The Washington Post reports: President Trump and first lady Melania Trump have elected not to attend the annual Kennedy Center Honors in December amid a political backlash among those who will be feted at the event.

The first family will not participate “to allow the honorees to celebrate without any political distraction,” White House press secretary Sarah Huckabee Sanders said in a statement Saturday morning.

The announcement comes as three of the five honorees — television producer Norman Lear, singer Lionel Richie and dancer Carmen de Lavallade — said they would boycott the traditional White House reception related to the celebration.

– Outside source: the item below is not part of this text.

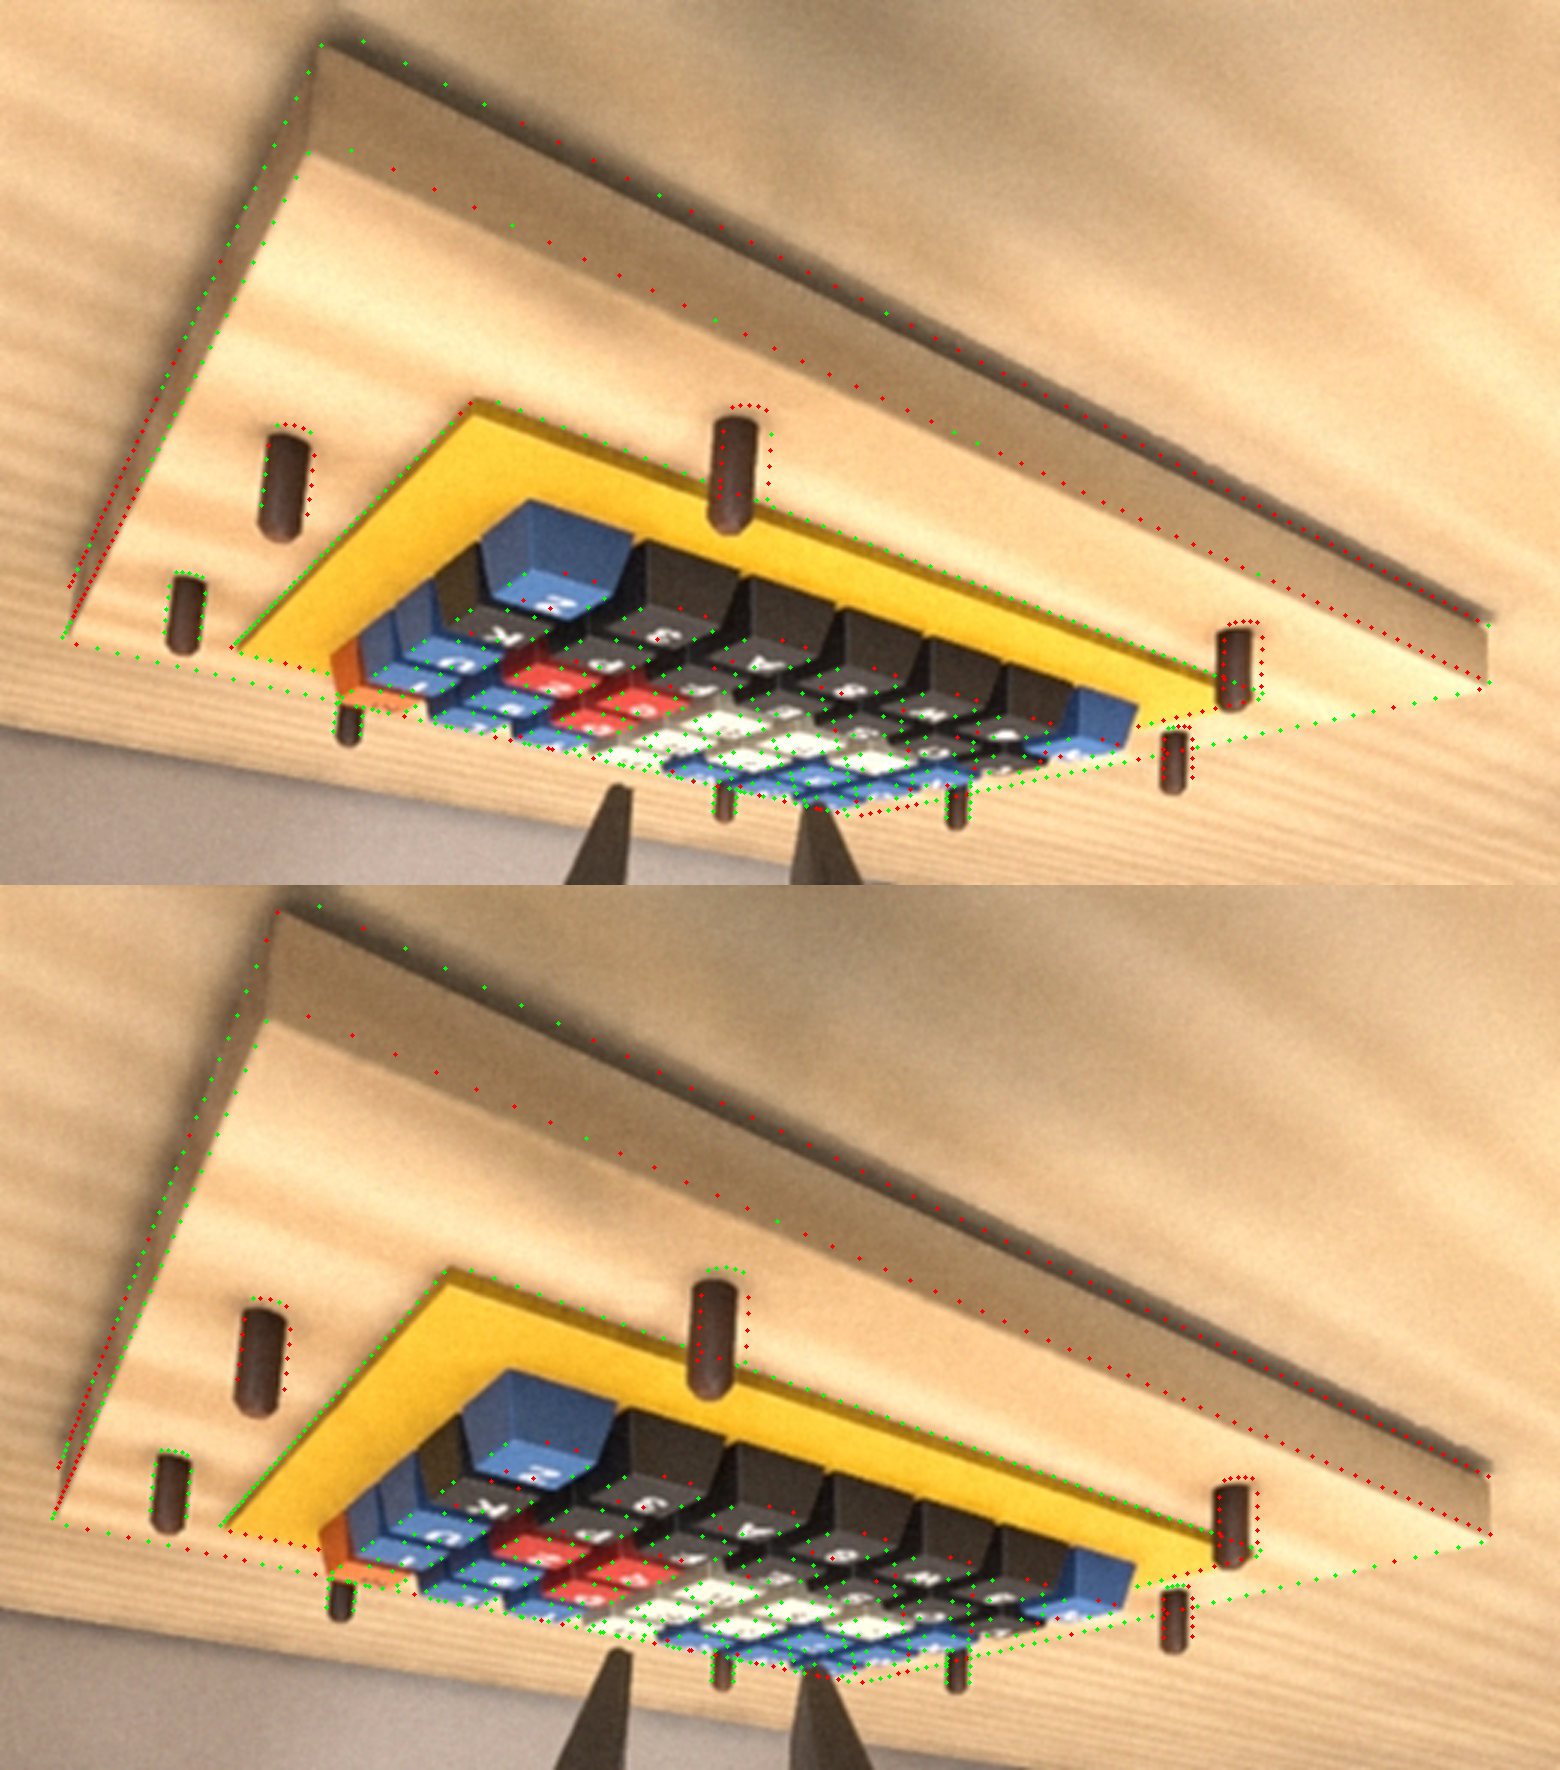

As for the other two, rapper LL Cool J has not said whether he would attend, and Cuban American singer Gloria Estefan said she would go to try to influence the president on immigration issues. [Continue reading…]

Whether by accident or intention, it’s extraordinary that a White House press secretary would deploy the phrase political distraction in reference to the presence of the president — a phrase that most commonly appears in mealy-mouthed resignation letters when public figures are attempting to gloss over the embarrassing circumstances in which they had no choice but to quit or get fired.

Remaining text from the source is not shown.